У невзрачного дома на углу Болотной улицы Елена остановилась и, помедлив, вошла в арку, откликнувшуюся на ее шаги созвучным хором отзвуков. Путаясь в ключах, она открыла дверь черного хода, крадучись поднялась на террасу, повернула налево, потом направо. Дверь в комнату Деда была не заперта. Она редко бывала в этой комнате насквозь пропитанной запахом книг, пыли и одиночества. Ее блуждающий взгляд тронул узкогорлую вазу с букетиком засохших фиалок, скользнул в глубь гардероба с двумя-тремя пустыми плечиками, пробежал по столу, который был завален в беспорядке набросанными письмами, квитанциями, рецептами, пожухлыми вырезками из газет и всем тем, что занимало мысли Деда. Взгляд Елены остановился, наткнувшись на овальный снимок девочки 13 лет с завитыми волосами на висках. Лицо все в веснушках, словно карта звездного неба.

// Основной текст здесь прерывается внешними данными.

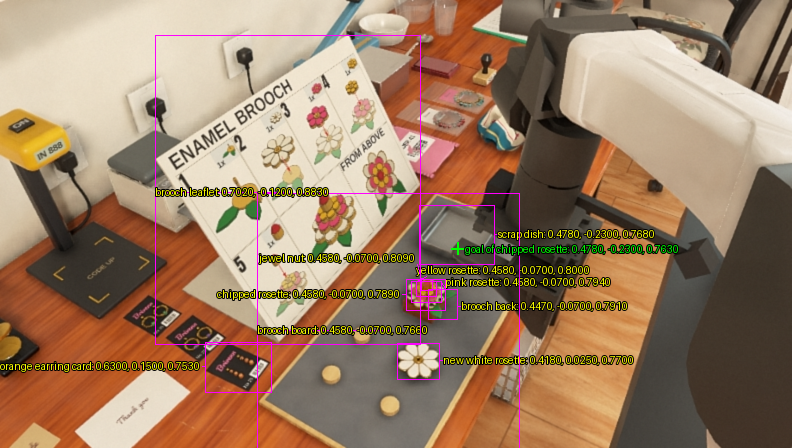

Послышались шаркающие шаги Деда. С ручкой от патефона он шел по коридору, уходящему вглубь дома. Задев плечом зеркало, он замер. Он увидел жену, притаившуюся в темноте стекол, которую похоронил несколько месяцев назад. Она жила как растение, выросшее само по себе. И внешне она напоминала стебель с пурпурным цветком и кудрявыми листьями. Такой она запомнилась Деду. Она была артисткой, играла роли второго плана. Говорили, что она сожительствовала со всеми, с кем играла. На самом деле, у нее почти не было любовных связей, может быть, две или три, оставшиеся в памяти туманными намеками и обещаниями. Она страдала меланхолией и с трудом приспосабливалась и сходилась с теми людьми, с которыми ей приходилось жить...
Дождь усилился. Дед зябко повел плечами. В зеркале уже никого не было. Елена проскользнула в комнату и, закрыв дверь на задвижку, затаилась.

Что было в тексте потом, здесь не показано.